COVID-19 Outcomes Similar in Patients With and Without Immune-Mediated Inflammatory Diseases

Treating a patient that has tested positive for coronavirus.
Treating a patient that has tested positive for coronavirus.
Researchers evaluated health records from a large US health system to determine whether common rheumatologic conditions and immunomodulatory drugs were associated with certain COVID-19 outcomes.

Heart failure and age, but not immune-mediated inflammatory diseases (IMIDs) or immunomodulatory drugs, were strongly associated with COVID-19 severity, according to study results presented at the European Alliance of Associations for Rheumatology (EULAR) Congress 2022, held June 1 to 5, 2022 in Copenhagen, Denmark.

Researchers evaluated COVID-19 illness characteristics among a large group of patients with and without IMIDs. They analyzed data from patients who tested for COVID-19 at a large health system in the western United States. Data regarding immunomodulatory drug use within 3 months prior to testing and IMID disease history was collected. Analyses included multivariate logistic regression using machine learning metrics (feature importance, P-value) on an 80% training set and area under the receiver operating characteristic (AUROC) on a 20% test set.

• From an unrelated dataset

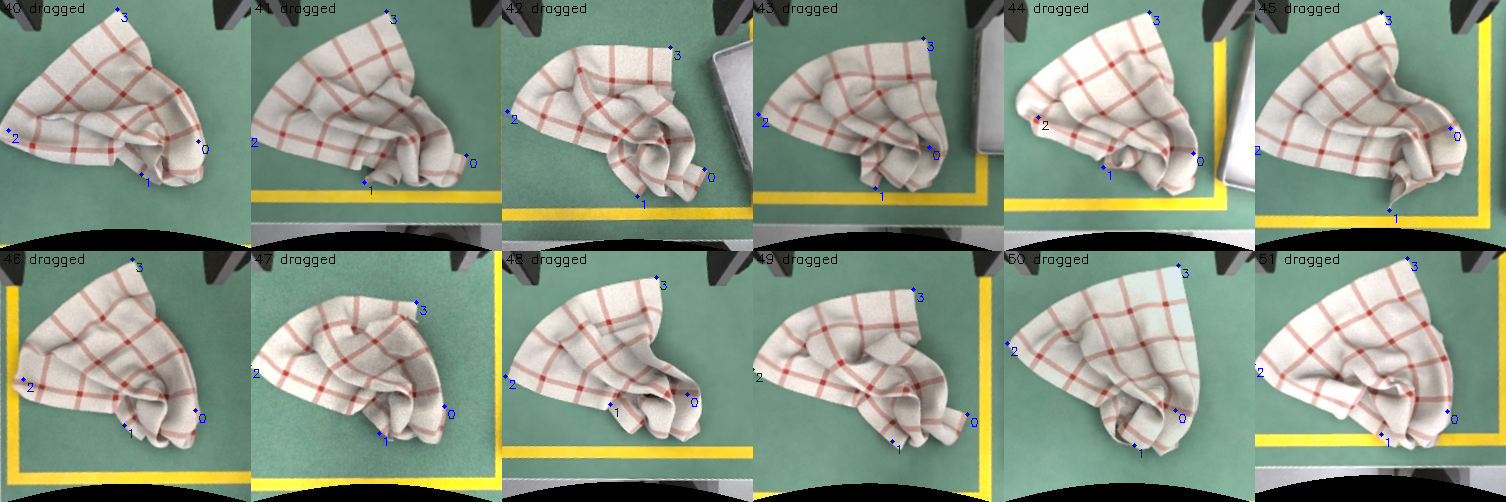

Among a total of 1,101,431 patients who were tested for COVID-19, the rates of positive COVID-19 tests, hospitalization, invasive mechanical ventilation, and death were similar between rheumatologic IMID, non-rheumatologic IMID, and non-IMID populations.

Feature importance analyses showed that the most important risk factors for COVID-19 severity were age and heart failure. With the exception of spondyloarthritis, which was weakly associated with decreased hospitalization, invasive mechanical ventilation, and death, patients with IMIDs did not experience worse outcomes compared with patients without IMIDs.

Conventional synthetic disease-modifying antirheumatic drugs and corticosteroid use was weakly associated with increased hospitalization and rituximab with increased mortality.

Limitations of the study included a lack of data on vaccination status and IMID disease severity.

Disclosure: Some study authors declared affiliations with biotech, pharmaceutical, and/or device companies. Please see the original reference for a full list of authors’ disclosures.

Reference

Mease PJ, Wei Q, Chiorean M, Iles-Shih L, Hadlock J. Risk factors for severe COVID-19 outcomes: A study of immune-mediated inflammatory diseases, therapies and comorbidities in a large US healthcare system. Presented at: EULAR Congress 2022; June 1-4, 2022; Copenhagen, Denmark. Abstract OP0247.